Le 4 août, le Président de la transition, le général Mamadi Doumbouya, a convoqué le corps électoral le 21 septembre prochain, pour se prononcer sur le projet de nouvelle Constitution. Mais des partis politiques dénoncent un processus « unilatéral », augurent des lendemains incertains.
Vulgarisation du projet de nouvelle Constitution, révision des listes électorales, mise en place de la Direction générale des élections (DGE), appel au corps électoral…la Guinée continue son chemin vers le scrutin référendaire : le premier, après plus de trois ans de transition. Le référendum constitue la première étape d’une série de scrutins censées conduire au retour à l’ordre constitutionnel. Mais le processus laisse à l’écart les partis politiques les plus représentatifs : le Rpg arc-en-ciel d’Alpha Condé, l’Ufdg de Cellou Dalein Diallo, l’Ufr de Sidya Touré, tous en exil. S’y ajoutent, entre autres, le MoDel d’Aliou Bah (en prison), le BL de Faya Millimouno, qui se dit menacé pour ses prises de position politiques vis-à-vis de la junte.
Le Rpg arc-en-ciel, démembré, suspendu par les autorités de la transition, estime que la transition est terminée depuis le 31 décembre 2024. Une position soutenue, en bloc, par les Forces vives de Guinée qui regroupent les principales formations politiques et des organisations de la Société civile. D’où, « tout ce que la junte fait maintenant-là est son programme à elle, cela ne nous concerne pas », estime Mohamed Lamine Kamissoko, du bureau politique du RPG, l’ex-parti au pouvoir, joint au téléphone mardi 5 août. Selon lui, les militants du parti se sont recensés juste au besoin des papiers, pas pour le vote. « Nous, nous n’allons pas au vote tant que nous n’avons pas le retour à l’ordre constitutionnel. Nous avons toujours dit que l’ordre constitutionnel n’est pas l’organisation d’une élection. Une force avait renversé l’ordre constitutionnel qui était là, c’est cet ordre constitutionnel-là qu’il faut remettre en place. Ce n’est pas l’organisation d’une élection », explique M. Kamissoko.
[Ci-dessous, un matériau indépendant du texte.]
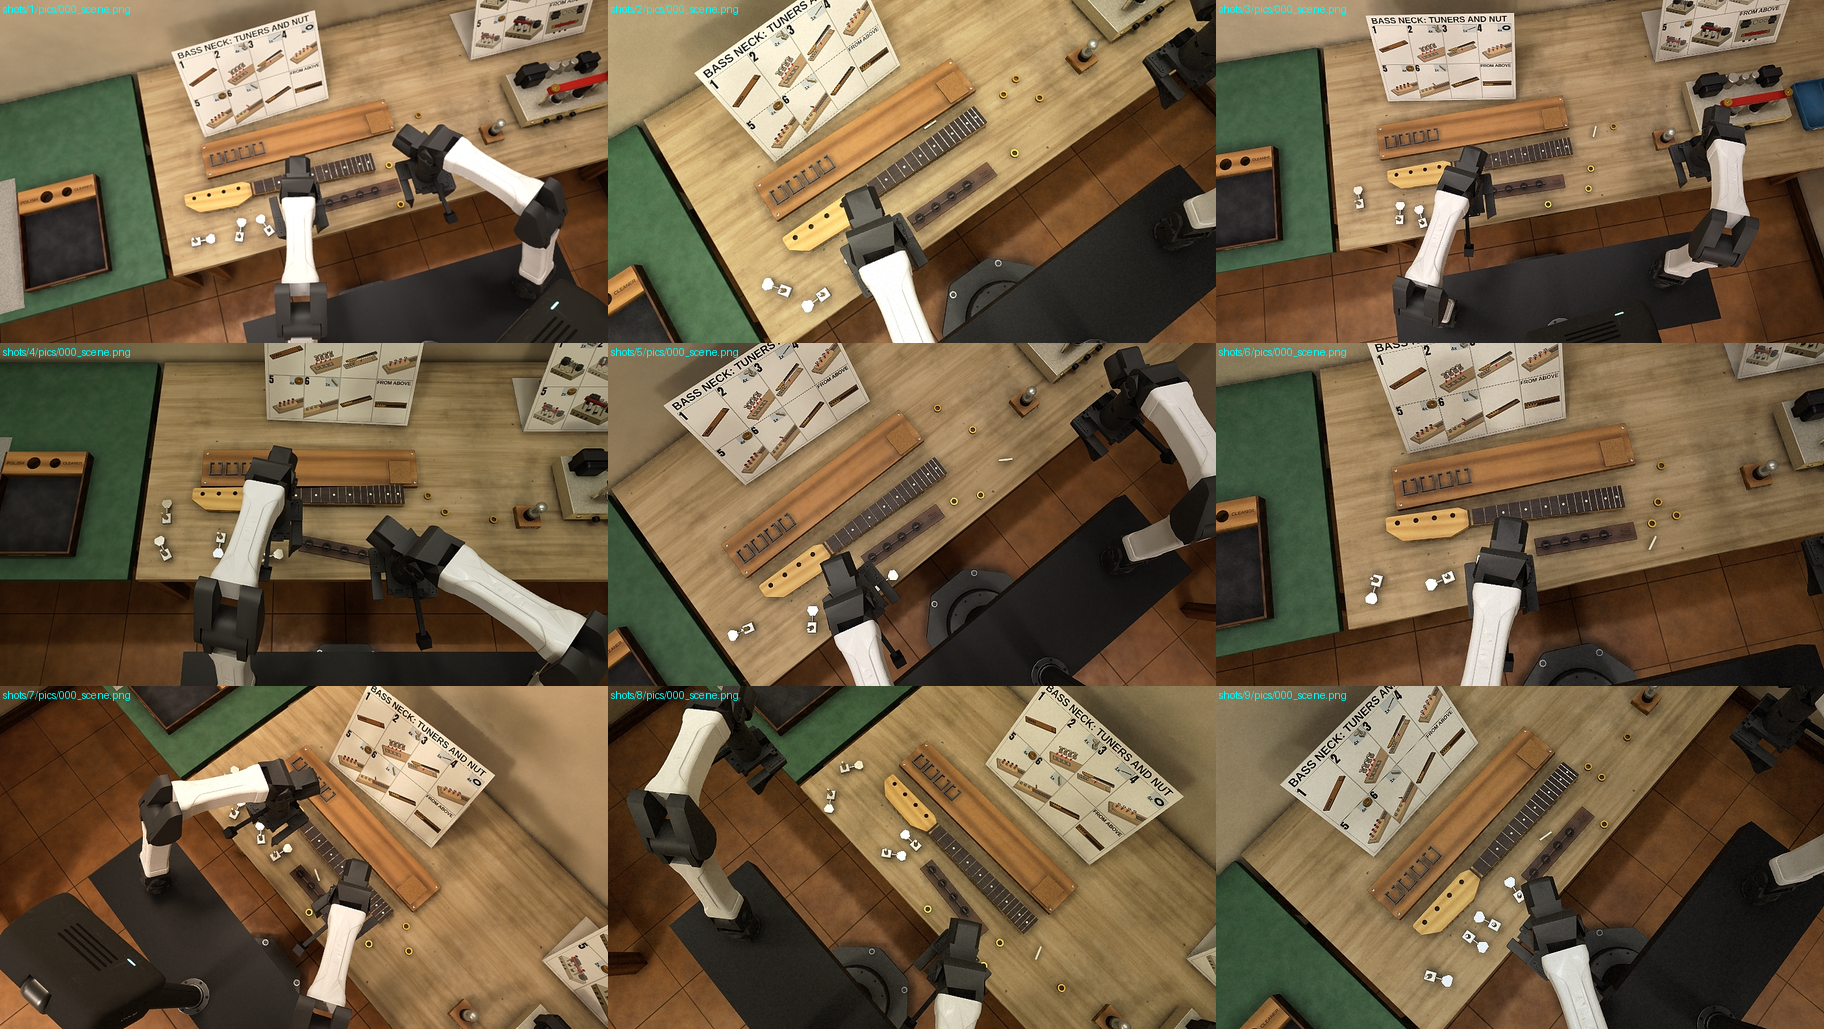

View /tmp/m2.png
Parlant de la nouvelle Constitution qui s’appliquera une fois que le « Oui » l’aura remporté, l’ancien député du Rpg arc-en-ciel croit que le référentiel suprême de la nation demeure le peuple. « Donc, un pouvoir peut faire ce qu’il veut, Allah reste le Tout-Puissant. Nous suivons notre destin, nous restons fidèles à notre engagement. Pour le moment, nous ne participerons pas à une telle activité », martèle l’opposant à la junte.
« Processus unilatéral »
Le Bloc libéral (BL) estime qu’il est juridiquement admis au général Mamadi Doumbouya de convoquer le corps électoral dans 60 ou 92 jours avant un scrutin. Ibrahima M’Bemba Bah du BL, le chargé de communication, regrette que la junte se soit inscrite dans une « dynamique unilatérale » dans le processus du retour à l’ordre constitutionnel. « Les acteurs politiques les plus en vue ne sont pas associés, nous l’avons dénoncé. Nous avons appelé à ce qu’il y ait un nouveau dialogue national pour un processus inclusif. Malheureusement, les autorités sont en train de dérouler leur agenda, sans tenir compte des forces politiques et de la société civile du pays », fustige M’Bemba Bah. Il dénonce que les partis politiques n’aient été ni consultés ni associés à la mise en place de la Direction générale des élections, encore moins au recensement électoral. « Cela veut dire qu’on est en train de préparer des lendemains électoraux incertains en Guinée », alerte-t-il.
Le dialogue, encore d’actualité
Au Mouvement démocratique libéral (MoDel), les récriminations sont les mêmes. Le parti accuse le Comité national du rassemblement pour le développement (CNRD) de dérouler son propre agenda politique. « Notre priorité demeure la libération de notre leader M. Aliou Bah, injustement détenu depuis plus de sept mois. Cela étant, nous reconnaissons que la question constitutionnelle est d’une importance capitale, elle engage l’avenir de la nation. Elle mérite un traitement rigoureux et responsable de la part des forces politiques et sociales. Nous avons mis en place une commission de lecture et d’analyse du projet de nouvelle Constitution. L’objectif est d’y identifier les forces et les faiblesses afin que nos militants se prononcent en connaissance de cause lors du référendum », affirme Ibrahima Diallo de la cellule de communication. Le MoDel appelle à un dialogue politique sincère, inclusif, constructif et à la « libération immédiate de tous les prisonniers politiques », afin de restaurer la confiance et de garantir un climat propice à une véritable expression démocratique. Il reste à savoir si l’appel tombera dans de bonnes oreilles, au moment où le CNRD semble avoir réussi à mettre au pas toutes les voix dissonantes.